地震予知に挑むブログ

不可能と結論づけられた地震予知。でも、迫りくる大地震の尻尾を捉えたい。

南海トラフ地震は最悪の想定、死者・不明32万人越えの衝撃。予知は可能か

以前にも書きましたが、東海地震を想定した大震法が、南海トラフ地域にも拡大されることが検討されることになりました。

大震法は40年も前に制定された法律で、東海地震の警戒地域に観測機器を設置し、予知と防災の強化を行ってきました。

以前は、東海地震単独で発生すると考えられていました。しかし、東日本大震災以降、研究が進み、南海トラフの東海・東南海・南海・更に日向灘まで連動した巨大地震が発生する可能性も否定できなくなりました。そこで、東海のみの対策強化では不足だと今回の大震法見直しに至ったのです。

また、被害想定も大幅な見直しが行われました。

2003年の想定では、M8.8、死者・不明者は2万4700人でした。

2015年の想定では、M9.1、死者・不明者は、なんと32万3000人です

全く、被害の規模が違うのがお判りでしょう。勿論、最悪のケースと想定した場合ですが。

想定死者が多いのは、静岡10万9000人、和歌山8万人、高知4万9000人などです。その他、三重、愛知、徳島、宮崎などが多く、津波の被害が大きいようです。
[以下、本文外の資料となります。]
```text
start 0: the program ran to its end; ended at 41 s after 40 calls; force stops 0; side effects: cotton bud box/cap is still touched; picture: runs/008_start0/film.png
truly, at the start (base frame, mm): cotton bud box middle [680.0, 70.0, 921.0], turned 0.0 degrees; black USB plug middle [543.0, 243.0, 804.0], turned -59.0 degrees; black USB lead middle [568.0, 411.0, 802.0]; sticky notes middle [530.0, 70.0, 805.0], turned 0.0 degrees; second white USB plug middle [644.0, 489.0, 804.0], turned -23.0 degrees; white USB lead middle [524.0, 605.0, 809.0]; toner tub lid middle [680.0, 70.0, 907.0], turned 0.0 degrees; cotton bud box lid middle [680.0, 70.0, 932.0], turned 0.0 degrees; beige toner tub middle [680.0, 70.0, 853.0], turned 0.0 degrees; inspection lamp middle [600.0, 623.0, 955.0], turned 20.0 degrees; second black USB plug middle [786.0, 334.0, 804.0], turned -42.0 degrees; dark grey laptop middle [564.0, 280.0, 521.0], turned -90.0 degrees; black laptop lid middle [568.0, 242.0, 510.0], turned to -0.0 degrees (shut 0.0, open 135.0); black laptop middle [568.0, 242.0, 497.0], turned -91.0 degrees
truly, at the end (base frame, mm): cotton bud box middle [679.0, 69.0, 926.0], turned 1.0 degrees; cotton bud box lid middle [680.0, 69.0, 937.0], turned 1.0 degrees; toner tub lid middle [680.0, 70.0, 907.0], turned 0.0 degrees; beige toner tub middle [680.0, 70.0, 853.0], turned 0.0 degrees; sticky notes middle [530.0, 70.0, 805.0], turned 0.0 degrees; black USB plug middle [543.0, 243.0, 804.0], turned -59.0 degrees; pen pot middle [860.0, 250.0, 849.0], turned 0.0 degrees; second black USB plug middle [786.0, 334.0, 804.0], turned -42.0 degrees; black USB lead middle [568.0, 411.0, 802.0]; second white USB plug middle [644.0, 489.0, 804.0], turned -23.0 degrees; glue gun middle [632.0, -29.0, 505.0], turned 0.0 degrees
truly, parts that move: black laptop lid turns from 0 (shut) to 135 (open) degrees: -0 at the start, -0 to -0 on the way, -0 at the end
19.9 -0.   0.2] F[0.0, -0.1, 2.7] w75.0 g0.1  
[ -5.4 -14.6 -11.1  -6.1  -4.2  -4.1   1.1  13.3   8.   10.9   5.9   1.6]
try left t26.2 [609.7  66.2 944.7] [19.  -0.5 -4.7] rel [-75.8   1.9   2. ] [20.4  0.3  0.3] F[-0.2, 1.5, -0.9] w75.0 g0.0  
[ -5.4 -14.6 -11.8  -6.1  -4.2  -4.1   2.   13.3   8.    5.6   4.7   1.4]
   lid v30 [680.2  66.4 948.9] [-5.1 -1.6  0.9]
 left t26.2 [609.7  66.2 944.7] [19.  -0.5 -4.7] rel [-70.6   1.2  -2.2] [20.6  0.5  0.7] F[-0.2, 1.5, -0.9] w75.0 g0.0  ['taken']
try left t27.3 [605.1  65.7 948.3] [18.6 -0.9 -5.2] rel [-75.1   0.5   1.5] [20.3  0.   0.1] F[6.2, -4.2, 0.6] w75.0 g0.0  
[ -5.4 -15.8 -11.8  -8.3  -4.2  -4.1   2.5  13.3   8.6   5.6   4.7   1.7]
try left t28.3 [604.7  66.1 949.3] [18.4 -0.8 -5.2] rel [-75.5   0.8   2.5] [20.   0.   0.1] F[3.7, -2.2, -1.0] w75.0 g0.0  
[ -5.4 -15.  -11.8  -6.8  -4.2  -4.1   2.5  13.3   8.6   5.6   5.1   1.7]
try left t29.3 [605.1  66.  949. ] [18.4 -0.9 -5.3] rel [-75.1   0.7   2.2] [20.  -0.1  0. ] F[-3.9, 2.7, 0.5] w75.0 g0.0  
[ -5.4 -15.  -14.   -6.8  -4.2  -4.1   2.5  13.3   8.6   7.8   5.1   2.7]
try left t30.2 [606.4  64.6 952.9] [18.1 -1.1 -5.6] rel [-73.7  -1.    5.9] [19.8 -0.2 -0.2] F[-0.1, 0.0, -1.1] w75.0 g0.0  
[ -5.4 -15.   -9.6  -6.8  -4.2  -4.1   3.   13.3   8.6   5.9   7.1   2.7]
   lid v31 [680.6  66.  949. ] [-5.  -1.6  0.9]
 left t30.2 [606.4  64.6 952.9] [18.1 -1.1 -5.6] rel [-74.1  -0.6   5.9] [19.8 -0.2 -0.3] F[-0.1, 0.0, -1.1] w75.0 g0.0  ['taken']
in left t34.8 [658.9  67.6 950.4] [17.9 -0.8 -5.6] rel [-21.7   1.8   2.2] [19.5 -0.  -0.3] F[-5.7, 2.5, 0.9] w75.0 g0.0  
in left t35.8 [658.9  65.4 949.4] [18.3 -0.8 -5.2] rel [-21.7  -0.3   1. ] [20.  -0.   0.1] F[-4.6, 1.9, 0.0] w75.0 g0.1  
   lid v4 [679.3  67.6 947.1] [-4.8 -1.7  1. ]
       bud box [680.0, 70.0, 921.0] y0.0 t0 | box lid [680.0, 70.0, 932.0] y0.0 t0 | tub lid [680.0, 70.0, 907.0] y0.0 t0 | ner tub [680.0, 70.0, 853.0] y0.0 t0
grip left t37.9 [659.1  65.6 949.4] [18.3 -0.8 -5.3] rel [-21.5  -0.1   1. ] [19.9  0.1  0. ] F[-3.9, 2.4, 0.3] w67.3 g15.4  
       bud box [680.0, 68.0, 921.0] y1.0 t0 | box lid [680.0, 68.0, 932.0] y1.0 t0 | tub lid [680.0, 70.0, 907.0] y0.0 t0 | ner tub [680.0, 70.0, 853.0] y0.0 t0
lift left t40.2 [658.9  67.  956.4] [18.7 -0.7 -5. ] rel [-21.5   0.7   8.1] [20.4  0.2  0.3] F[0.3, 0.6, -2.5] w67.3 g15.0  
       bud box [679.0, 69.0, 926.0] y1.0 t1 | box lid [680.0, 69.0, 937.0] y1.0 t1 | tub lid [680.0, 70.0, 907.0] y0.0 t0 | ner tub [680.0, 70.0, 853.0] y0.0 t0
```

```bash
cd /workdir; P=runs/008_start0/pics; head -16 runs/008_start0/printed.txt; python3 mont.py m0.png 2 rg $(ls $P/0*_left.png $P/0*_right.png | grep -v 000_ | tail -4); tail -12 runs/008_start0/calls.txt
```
改めて見ると、大変な数字ですね。最悪の想定とはいえ、自然はいつも人知を超えてくるので、更に被害が大きくなる事だって、あるかも知れないのです。

例えば、南海トラフの刺激され、富士山や阿蘇山など、大規模噴火が誘発される可能性もあるのです。

 

今後はおそらく観測強化される南海トラフ地域ですが、予知は可能でしょうか。

政府はやはり、予知に関しては消極的なようです。

今は「予知は出来ない」という説が有力なので、観測は強化しても、事前に予知情報は出ない、ということです。

えぇ、じゃあ、なんでお金をかけて、観測を強化するの?

収集されたデータは、次の南海トラフではなく、貴重なデータとして、次の次の南海トラフ地震予知の為に使われるのでしょう。

また異常データが出ても、一部の研究者、政府関係者のみで共有されるのだと思います。

確かに、南海トラフが切迫していると情報が出れば、世間は大混乱に陥るでしょう。たとえ予知につながる情報があっても、一般の人間には、まず届きません。

 

東日本大震災原発の建屋が爆発した時、まだ世間一般の人は、何が起きているのか全く判りませんでした。怪しげな専門家が、安全だとテレビで言っていました。

しかし、その頃、東海道新幹線は満員で西に向かっていたのを、ご存じですか。

東電社員が、家族を西に逃れさせようとしたのです。関係者だけが、本当の危険性を知っていました。

今回の観測強化で、せめて情報公開が進むといいのですが。

予知をあきらめるのは簡単な事ですが、予知で救われる命があるかも知れません。

地震はまたやってきます。多くの研究者が予知に向き合った時間は、決して無駄ではないと思っています。